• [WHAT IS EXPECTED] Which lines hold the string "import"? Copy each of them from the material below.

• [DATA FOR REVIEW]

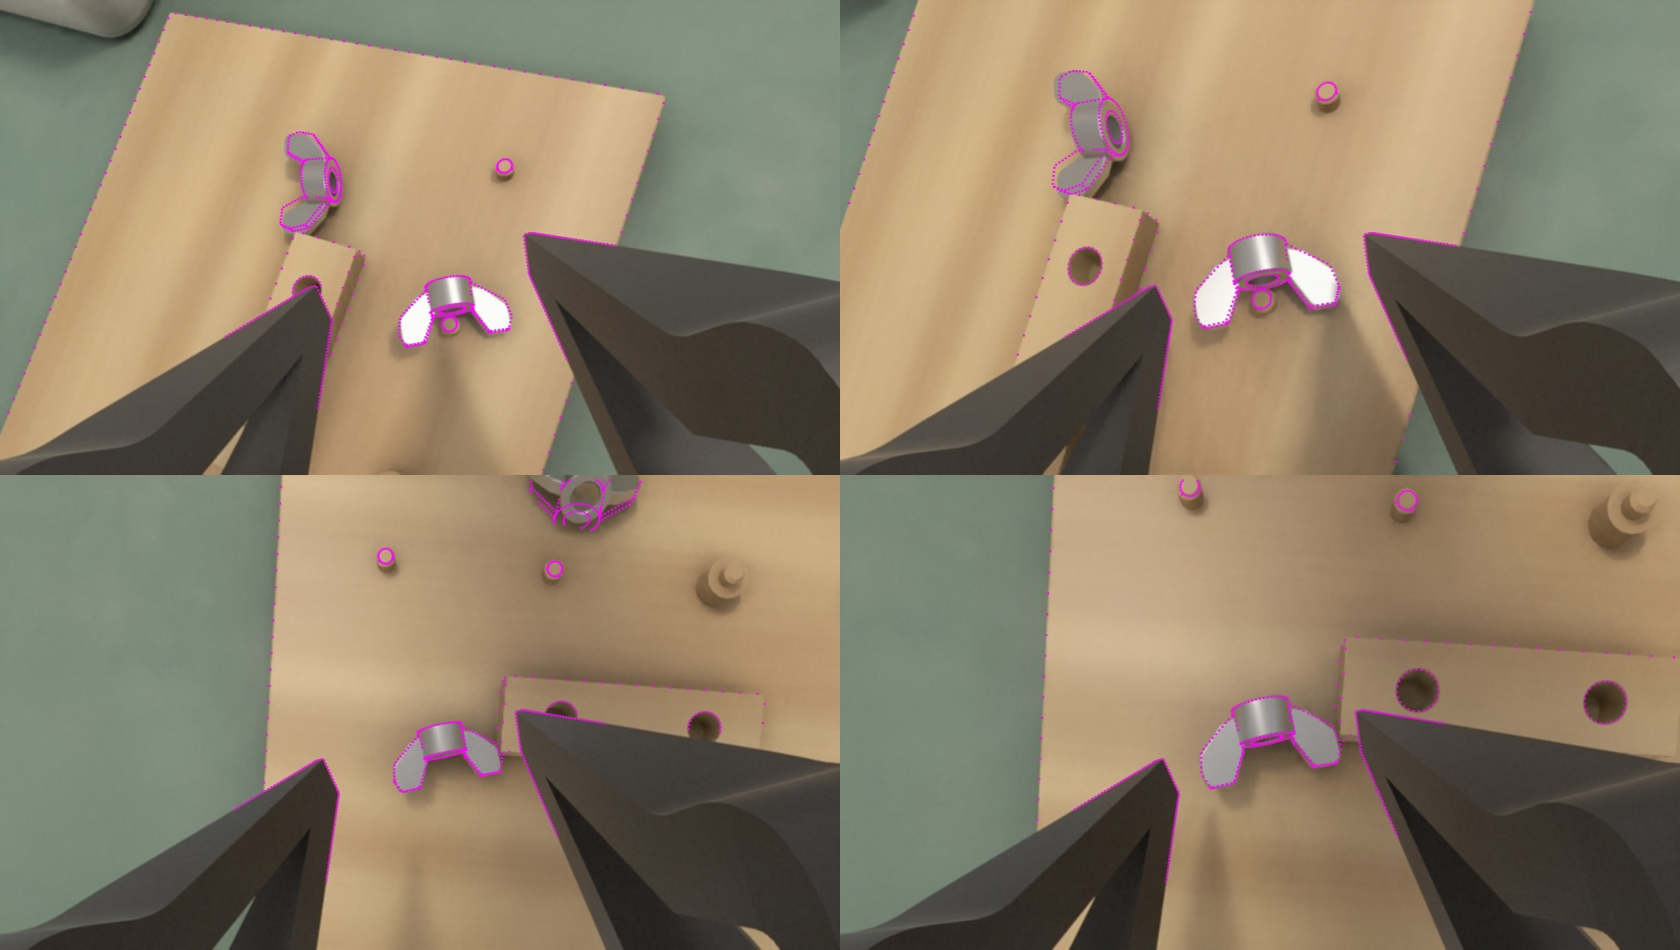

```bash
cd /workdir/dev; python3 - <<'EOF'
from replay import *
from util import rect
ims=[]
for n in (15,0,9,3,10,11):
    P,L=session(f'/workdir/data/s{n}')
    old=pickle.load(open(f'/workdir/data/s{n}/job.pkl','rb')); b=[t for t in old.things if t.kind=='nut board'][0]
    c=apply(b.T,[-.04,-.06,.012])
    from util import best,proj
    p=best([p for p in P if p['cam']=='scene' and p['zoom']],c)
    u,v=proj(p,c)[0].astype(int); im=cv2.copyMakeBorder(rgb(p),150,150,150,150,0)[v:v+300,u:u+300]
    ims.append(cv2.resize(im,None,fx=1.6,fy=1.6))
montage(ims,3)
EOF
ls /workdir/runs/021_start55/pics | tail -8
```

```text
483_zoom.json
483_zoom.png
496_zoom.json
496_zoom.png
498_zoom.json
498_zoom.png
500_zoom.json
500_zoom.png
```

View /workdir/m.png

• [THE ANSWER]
from replay import *
from util import rect
    from util import best,proj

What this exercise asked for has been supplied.